Les chiffres récents confirment la vitalité du marché du travail formel. En juin 2025, 7 212 nouveaux emplois ont été enregistrés dans le secteur privé moderne, principalement dans le commerce, le BTP et l’industrie manufacturière. Le chômage adulte reste contenu à 2 %, tandis que le taux strict mesuré par enquête demeure inférieur à 3 %.

À première lecture, l’économie semble proche du plein emploi.Mais les indicateurs élargis nuancent cette perception : le taux combiné chômage, sous-emploi et main-d’œuvre potentielle atteint encore 21,3 %. Autrement dit, l’emploi existe, mais il reste souvent peu qualifié ou faiblement productif.

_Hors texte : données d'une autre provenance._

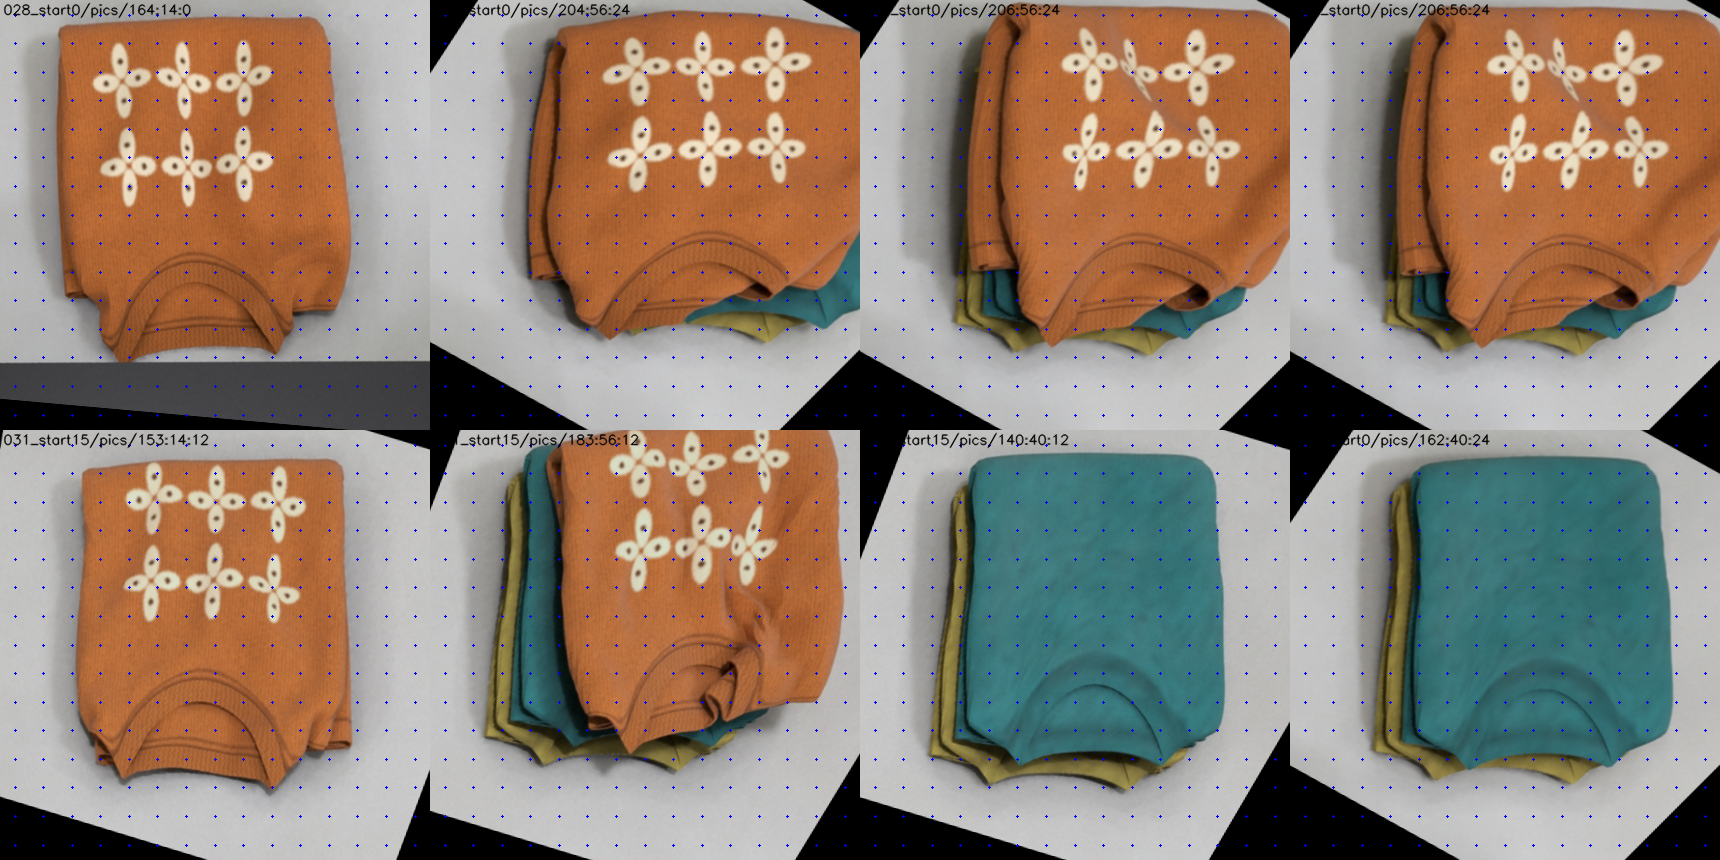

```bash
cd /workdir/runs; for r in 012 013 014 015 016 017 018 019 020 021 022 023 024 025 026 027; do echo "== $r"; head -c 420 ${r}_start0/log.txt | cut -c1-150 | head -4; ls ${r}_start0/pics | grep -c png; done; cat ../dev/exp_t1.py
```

Un déficit de compétences dès le primaire

Le rapport sur le capital humain de la banque mondiale met en lumière une contrainte plus profonde :

  • 80 % des enfants ne savent pas lire et comprendre un texte simple à 10 ans
  • Le taux d’alphabétisation des jeunes (15-24 ans) plafonne à 67 %
  • La scolarisation préscolaire reste limitée à 11 %

Ces indicateurs traduisent une faiblesse structurelle de l’accumulation de compétences fondamentales. Or, dans une économie qui ambitionne une transformation industrielle, la qualité du capital humain devient déterminante.

Une contrainte productive

Dans les secteurs techniques — énergie, BTP, industrie manufacturière — la montée en gamme productive exige des compétences spécialisées. Or, le système éducatif peine à fournir en volume suffisant des profils adaptés aux standards industriels.

Résultat : les entreprises absorbent une partie du coût de la qualification. Centres internes de formation, partenariats avec les établissements techniques, certifications professionnelles propres au secteur deviennent progressivement la norme.

La CIE a structuré une académie interne pour ses métiers énergétiques. Le groupe Kaydan, via son École des Talents, a diplômé en 2025 plus de 200 jeunes dans les métiers du BTP, avec l’appui des pouvoirs publics et de partenaires internationaux. Ces initiatives traduisent un déplacement progressif du centre de gravité de la formation.

Une question de compétitivité

À mesure que la Côte d’Ivoire ambitionne une transformation industrielle plus poussée, la contrainte ne sera plus l’accès au capital financier, mais l’accès au capital humain qualifié.